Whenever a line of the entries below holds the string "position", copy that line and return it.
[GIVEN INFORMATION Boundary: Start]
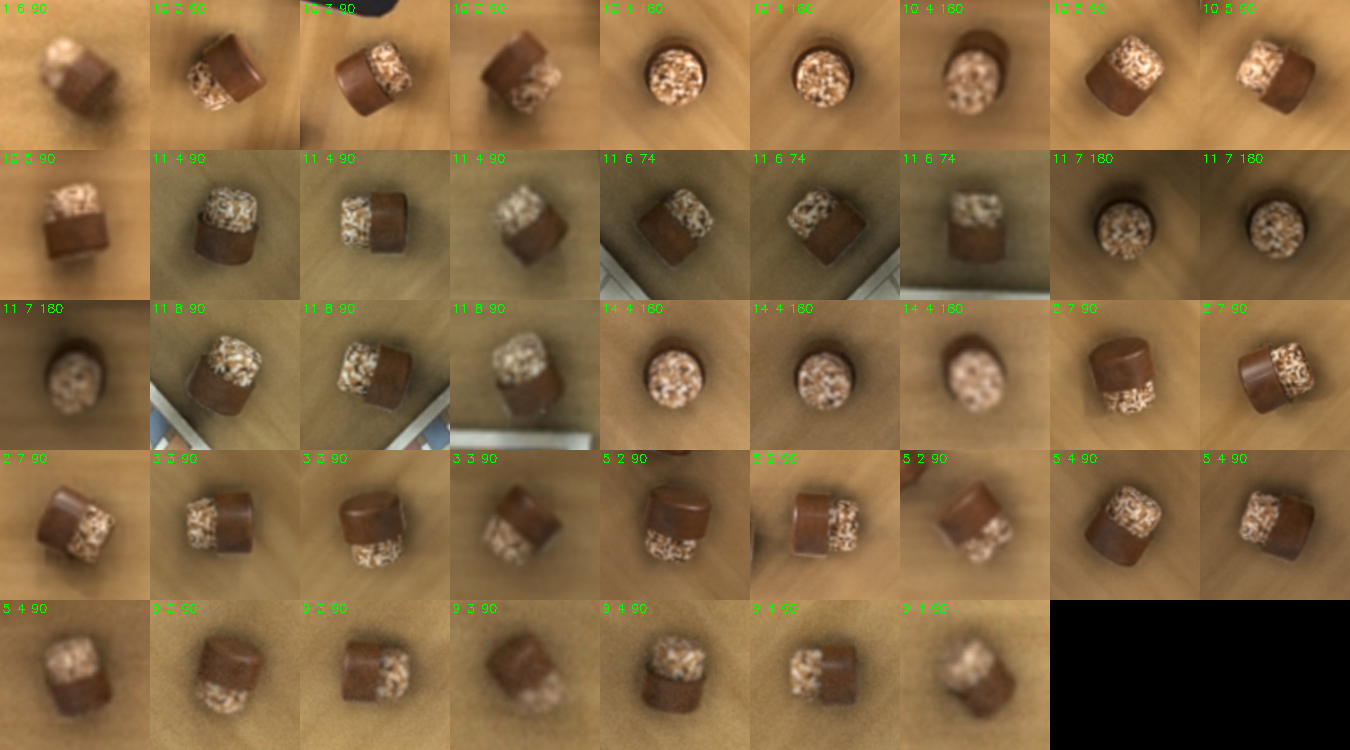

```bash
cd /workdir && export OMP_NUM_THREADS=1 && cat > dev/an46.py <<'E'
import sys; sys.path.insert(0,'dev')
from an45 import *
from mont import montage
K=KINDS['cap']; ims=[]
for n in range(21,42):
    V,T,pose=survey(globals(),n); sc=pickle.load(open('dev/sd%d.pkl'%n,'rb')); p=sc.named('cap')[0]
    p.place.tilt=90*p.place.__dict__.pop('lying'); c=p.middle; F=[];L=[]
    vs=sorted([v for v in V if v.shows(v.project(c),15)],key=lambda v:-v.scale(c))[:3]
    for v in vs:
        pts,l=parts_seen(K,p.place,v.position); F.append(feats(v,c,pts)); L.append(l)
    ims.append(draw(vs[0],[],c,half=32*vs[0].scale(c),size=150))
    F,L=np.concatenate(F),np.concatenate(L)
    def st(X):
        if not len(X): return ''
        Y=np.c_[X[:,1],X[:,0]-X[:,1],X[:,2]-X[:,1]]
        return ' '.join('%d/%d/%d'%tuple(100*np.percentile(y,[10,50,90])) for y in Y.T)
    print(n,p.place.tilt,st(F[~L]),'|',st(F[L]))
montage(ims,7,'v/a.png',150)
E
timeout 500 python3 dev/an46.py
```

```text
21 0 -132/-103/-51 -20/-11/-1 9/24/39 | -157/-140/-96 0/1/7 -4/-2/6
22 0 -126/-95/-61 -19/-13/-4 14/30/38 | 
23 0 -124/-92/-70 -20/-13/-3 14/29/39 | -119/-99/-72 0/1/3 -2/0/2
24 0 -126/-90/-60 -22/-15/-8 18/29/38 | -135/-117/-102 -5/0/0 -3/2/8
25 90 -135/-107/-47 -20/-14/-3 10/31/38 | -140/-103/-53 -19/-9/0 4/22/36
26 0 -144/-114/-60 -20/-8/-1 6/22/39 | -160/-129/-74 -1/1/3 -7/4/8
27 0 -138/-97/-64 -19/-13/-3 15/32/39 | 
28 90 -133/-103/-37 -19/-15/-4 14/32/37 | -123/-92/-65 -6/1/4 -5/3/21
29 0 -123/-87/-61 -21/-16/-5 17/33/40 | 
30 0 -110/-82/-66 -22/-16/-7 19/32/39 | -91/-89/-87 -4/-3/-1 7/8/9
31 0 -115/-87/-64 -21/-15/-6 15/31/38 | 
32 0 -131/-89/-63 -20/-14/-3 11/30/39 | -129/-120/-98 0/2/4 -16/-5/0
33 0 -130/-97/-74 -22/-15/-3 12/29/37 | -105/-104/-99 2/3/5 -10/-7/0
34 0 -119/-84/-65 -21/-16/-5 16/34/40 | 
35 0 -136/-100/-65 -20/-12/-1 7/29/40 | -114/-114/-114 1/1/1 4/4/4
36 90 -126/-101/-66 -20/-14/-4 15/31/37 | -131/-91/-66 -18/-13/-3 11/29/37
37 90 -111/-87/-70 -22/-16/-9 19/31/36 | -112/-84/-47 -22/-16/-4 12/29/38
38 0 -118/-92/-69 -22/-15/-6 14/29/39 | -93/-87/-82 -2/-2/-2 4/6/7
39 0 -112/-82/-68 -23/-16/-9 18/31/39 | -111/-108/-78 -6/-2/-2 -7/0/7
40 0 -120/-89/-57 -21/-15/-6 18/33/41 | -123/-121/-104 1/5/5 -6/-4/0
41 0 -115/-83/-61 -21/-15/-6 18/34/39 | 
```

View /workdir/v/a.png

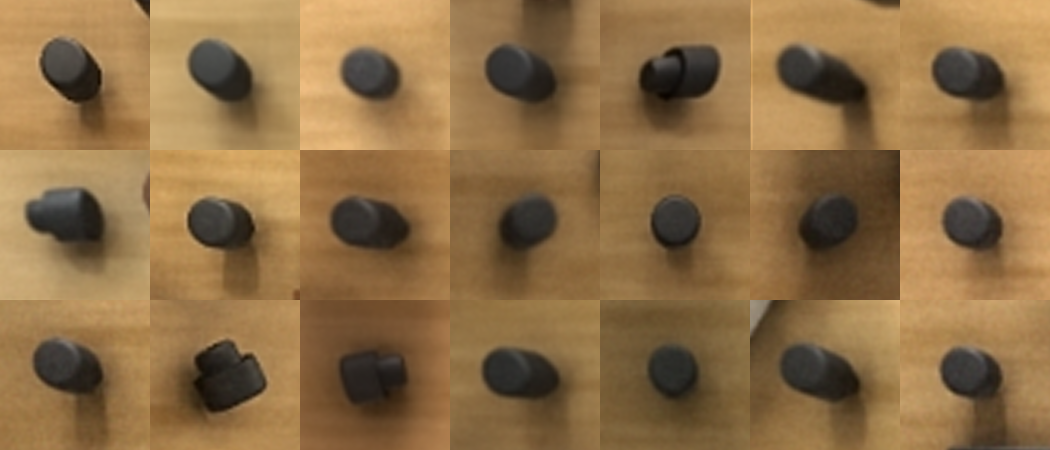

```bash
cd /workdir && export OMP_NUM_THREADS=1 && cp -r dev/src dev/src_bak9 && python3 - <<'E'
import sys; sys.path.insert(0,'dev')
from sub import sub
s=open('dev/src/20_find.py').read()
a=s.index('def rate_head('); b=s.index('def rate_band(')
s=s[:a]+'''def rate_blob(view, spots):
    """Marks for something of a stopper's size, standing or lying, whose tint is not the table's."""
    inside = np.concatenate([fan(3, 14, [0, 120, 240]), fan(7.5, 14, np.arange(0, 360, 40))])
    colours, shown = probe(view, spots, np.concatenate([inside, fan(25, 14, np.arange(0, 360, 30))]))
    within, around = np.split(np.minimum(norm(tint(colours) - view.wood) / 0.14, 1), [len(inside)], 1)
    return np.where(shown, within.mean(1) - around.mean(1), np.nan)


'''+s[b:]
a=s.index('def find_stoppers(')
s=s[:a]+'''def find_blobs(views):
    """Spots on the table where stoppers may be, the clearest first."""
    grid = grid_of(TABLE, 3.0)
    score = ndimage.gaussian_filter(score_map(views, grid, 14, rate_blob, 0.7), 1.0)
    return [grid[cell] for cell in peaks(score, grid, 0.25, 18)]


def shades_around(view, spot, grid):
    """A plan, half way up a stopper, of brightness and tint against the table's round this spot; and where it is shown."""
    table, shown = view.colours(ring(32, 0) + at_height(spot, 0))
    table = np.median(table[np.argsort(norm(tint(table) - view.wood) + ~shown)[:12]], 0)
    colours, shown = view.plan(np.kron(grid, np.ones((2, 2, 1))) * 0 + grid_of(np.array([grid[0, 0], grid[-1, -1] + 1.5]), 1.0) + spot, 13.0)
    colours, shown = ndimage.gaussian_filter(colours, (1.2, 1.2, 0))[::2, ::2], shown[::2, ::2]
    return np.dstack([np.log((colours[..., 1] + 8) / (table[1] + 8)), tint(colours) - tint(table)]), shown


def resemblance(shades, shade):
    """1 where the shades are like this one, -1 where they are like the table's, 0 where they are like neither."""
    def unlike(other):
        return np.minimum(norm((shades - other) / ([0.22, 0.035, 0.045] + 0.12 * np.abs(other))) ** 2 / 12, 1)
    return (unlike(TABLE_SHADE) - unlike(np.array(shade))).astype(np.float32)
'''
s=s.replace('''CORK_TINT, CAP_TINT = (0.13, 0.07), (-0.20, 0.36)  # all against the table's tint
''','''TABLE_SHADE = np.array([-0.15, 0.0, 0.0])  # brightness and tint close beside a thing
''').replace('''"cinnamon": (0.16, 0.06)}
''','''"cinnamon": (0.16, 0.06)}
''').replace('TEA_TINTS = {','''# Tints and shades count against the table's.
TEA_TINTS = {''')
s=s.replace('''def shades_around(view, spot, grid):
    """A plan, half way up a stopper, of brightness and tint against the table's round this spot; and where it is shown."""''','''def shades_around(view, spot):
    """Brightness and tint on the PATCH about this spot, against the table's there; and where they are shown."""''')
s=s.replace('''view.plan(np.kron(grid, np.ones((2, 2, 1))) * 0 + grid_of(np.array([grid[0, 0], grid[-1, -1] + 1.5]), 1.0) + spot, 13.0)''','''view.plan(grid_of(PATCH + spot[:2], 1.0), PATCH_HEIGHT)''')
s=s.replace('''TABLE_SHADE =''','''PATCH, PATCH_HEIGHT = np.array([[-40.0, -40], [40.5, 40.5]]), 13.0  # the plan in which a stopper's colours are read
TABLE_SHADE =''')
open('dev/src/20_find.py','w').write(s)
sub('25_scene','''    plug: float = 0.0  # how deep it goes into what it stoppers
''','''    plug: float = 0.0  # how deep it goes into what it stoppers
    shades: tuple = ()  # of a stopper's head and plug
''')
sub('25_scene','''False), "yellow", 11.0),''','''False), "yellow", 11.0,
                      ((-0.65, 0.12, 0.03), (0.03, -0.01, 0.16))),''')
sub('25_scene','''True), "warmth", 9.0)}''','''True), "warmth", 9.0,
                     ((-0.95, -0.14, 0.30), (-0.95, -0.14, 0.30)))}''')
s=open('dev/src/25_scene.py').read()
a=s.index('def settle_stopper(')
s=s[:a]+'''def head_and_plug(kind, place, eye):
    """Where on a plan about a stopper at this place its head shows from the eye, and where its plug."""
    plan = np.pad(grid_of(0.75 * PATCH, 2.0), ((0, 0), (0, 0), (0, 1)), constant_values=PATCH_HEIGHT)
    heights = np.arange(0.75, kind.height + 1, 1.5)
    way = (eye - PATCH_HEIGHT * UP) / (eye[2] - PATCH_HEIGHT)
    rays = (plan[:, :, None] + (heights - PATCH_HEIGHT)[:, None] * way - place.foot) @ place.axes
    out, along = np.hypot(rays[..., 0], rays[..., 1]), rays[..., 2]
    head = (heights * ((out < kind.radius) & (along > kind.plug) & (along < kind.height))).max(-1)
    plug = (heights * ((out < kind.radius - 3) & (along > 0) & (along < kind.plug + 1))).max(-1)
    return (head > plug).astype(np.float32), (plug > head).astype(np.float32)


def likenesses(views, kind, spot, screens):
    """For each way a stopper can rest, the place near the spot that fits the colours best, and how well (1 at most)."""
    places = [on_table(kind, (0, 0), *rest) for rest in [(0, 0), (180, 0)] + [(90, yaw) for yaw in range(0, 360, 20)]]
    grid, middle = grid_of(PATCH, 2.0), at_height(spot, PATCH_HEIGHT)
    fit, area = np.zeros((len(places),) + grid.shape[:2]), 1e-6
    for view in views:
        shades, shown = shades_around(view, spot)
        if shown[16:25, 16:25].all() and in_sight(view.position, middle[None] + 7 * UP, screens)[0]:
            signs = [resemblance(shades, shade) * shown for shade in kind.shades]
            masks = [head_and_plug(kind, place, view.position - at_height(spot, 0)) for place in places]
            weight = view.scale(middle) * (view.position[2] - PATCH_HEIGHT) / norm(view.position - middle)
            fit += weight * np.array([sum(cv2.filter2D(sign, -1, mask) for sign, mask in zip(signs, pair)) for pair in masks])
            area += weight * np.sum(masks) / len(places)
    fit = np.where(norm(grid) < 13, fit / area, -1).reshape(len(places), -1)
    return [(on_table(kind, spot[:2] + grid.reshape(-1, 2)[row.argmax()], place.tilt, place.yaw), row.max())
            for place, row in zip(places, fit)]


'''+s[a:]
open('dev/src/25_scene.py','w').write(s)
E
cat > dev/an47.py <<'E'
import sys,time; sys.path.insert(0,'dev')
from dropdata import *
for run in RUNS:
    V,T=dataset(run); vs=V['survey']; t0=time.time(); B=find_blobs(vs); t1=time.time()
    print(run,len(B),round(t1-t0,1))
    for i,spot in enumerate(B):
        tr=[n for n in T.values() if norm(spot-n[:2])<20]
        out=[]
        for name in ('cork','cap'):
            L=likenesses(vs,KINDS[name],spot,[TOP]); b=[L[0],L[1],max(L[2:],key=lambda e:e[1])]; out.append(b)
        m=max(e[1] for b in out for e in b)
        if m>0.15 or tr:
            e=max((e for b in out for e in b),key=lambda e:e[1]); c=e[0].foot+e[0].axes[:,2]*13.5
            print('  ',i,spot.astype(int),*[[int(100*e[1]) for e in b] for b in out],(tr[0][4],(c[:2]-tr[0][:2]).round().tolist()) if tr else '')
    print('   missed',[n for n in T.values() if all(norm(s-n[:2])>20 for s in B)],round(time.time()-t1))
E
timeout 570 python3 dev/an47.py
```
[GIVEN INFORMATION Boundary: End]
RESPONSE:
        pts,l=parts_seen(K,p.place,v.position); F.append(feats(v,c,pts)); L.append(l)
        if shown[16:25, 16:25].all() and in_sight(view.position, middle[None] + 7 * UP, screens)[0]:
            masks = [head_and_plug(kind, place, view.position - at_height(spot, 0)) for place in places]
            weight = view.scale(middle) * (view.position[2] - PATCH_HEIGHT) / norm(view.position - middle)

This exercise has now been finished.